Saturday, November 05, 2005

An update

life has been nothing but drama but when it comes to me that is no surprise. I have been really busy and a lot has been going on , both good and bad. So I am just going to lay iy all out.




Halloween was a lot more fun this year than it ever was. My son is four now so he can do the whole go to the door with his sister thing alone. We had a blast we only when out of a little while. My beautiful daughter was a princess and my weird son was a power ranger. They both looked so cute. My son kept going to the houses and singing "trick or treat smell my feet I'll pull down ur underwear"
We had a really good time. Plus my steelers won !!! it was something that I seriously needed because lately I have been depressed.
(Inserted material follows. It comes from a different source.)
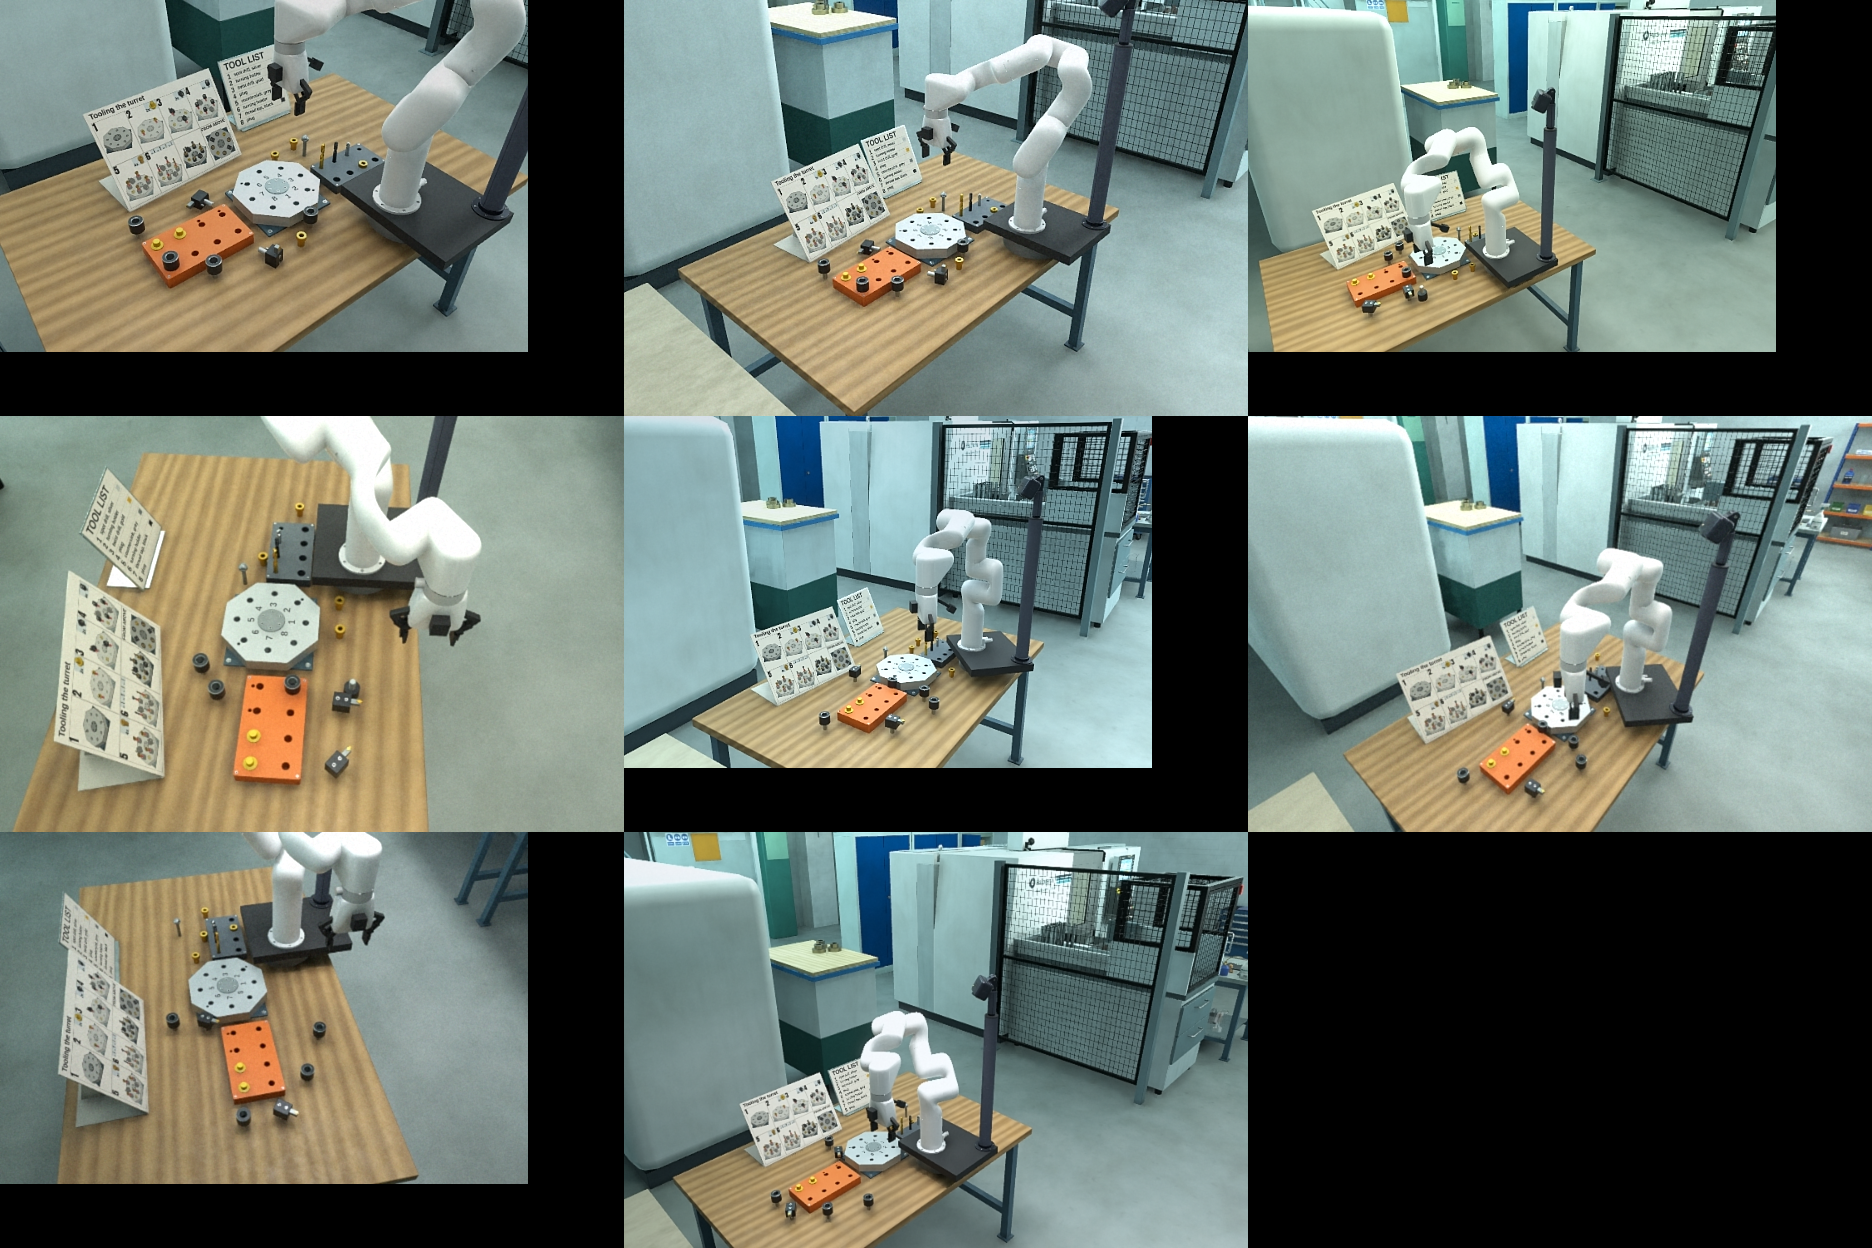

mother fuckin fish stick !!

I got a fish now !! His name is mother fuckin fish stick...LOL some one gave me the idea after we were talking about mother fuckin grape soda. Which now I regret the name because it only makes me think of something I am trying to forget. But he's a cool fish, he's a betta and he's a really cute blue color... And I have my turtle still lil fiddy, she's getting really big.

I took up drawing. I needed something to let out my anger,fears and frustrations and since I am not into putting my thoughts out on paper drawing seemed like a good idea. Plus I love the fact that people look at my drawings and they have no idea what they mean. They have their own idea and I enjoy the fact that they analyze them. I'm surprised. I am not that bad I mean its only been a few days since I started and every night I come home sit in a room all alone and just draw. I think with practice I can really do something good. Right now I am using oil pastels but I am all about blending so I'm going back to the art store to see what I can find.

I found an old picture of myself the other night. Maybe about 5 or 6 years ago. I remember how things were back then and how carefree I used to be . I am not even that person anymore. I miss the old allie. Not the hood rat allie... Just the old me. I am going to try my hardest to find her again. But its hard when you are so unhappy with the present. Work , home life , love life lately it all just seems to be going down all at once and its hard to handle. But I'm a strong person and can make it through.